Bugzilla – Bug 1224253
[Build 20240514] WSL does not have procps installed
Last modified: 2024-05-16 13:25:23 UTC
## Observation It is debatable if procps should be pre-installed; the openQA test relies on it for now (if you decide it should not be preinstalled, we will have to get the tests adjusted). If preinstalled is fine, then procps should be listed in the kiwi file as explicit dependency in the past, zypper just happened to pull in procps - which was an old remaining dep from ZMD times. Spring cleanup happened now. openQA test in scenario opensuse-Tumbleweed-WSL-x86_64-wsl2-systemd@win10_64bit fails in [enable_systemd](https://openqa.opensuse.org/tests/4188285/modules/enable_systemd/steps/14) ## Test suite description Enable and test systemd in WSL ## Reproducible Fails since (at least) Build [20240514](https://openqa.opensuse.org/tests/4188285) (current job) ## Expected result Last good: [20240513](https://openqa.opensuse.org/tests/4186367) (or more recent) ## Further details Always latest result in this scenario: [latest](https://openqa.opensuse.org/tests/latest?arch=x86_64&distri=opensuse&flavor=WSL&machine=win10_64bit&test=wsl2-systemd&version=Tumbleweed)
I don't have any fundamental issue w/ adding procps to the kiwi definition, but I don't know that using "ps" to test systemd setup is all that bullet-proof. I'd like to see something like "systemctl --user status" instead checking for "State: Running".

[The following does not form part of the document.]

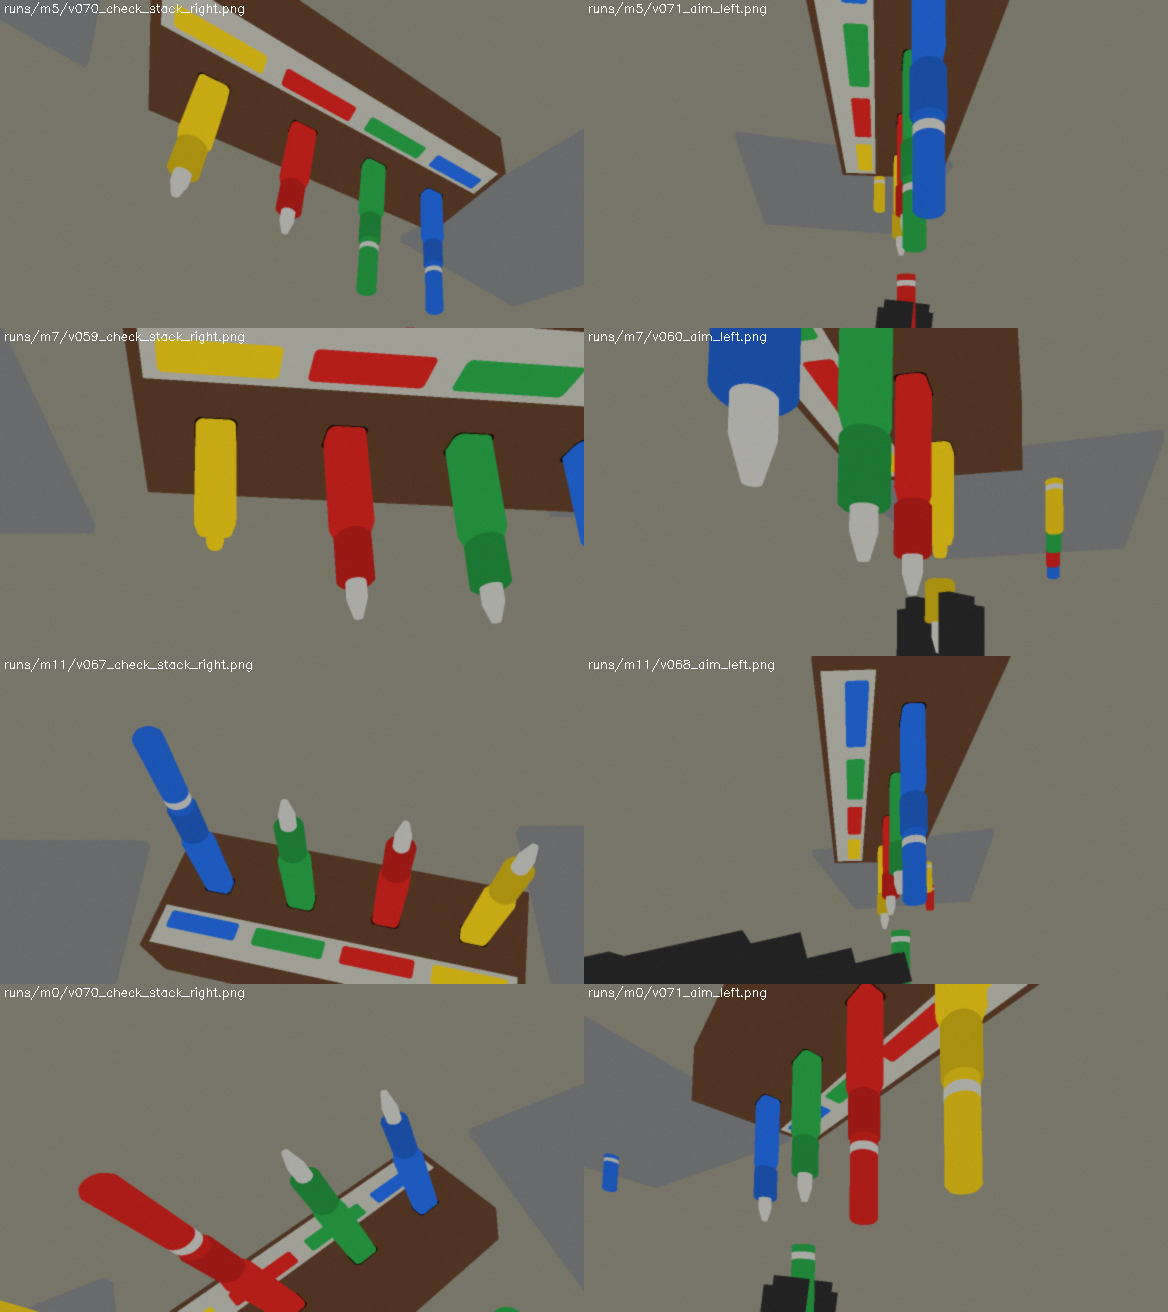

(In reply to Scott Bradnick from comment #1) > I don't have any fundamental issue w/ adding procps to the kiwi definition, > but I don't know that using "ps" to test systemd setup is all that > bullet-proof. > > I'd like to see something like "systemctl --user status" instead checking > for "State: Running". It does that as well. It just verifies that pid 1 is /sbin/ init by using ps 1 currently. IMO procps is something that users expect to be there (ps, top, free) and should be in the image in any case.
(In reply to Fabian Vogt from comment #2) > ... > It does that as well. It just verifies that pid 1 is /sbin/ init by using ps > 1 currently. I'm not sure I find _that_ method very useful, nor the list-unit-files example - but I suppose there isn't one singular way to determine if systemd has been enabled (successfully). > IMO procps is something that users expect to be there (ps, top, free) and > should be in the image in any case. I certainly agree here, just unfortunate some change happens somewhere else and it has far-reaching impact; but a simple solution (I'm not arguing against) and I appreciate you and Dominique pushing it through.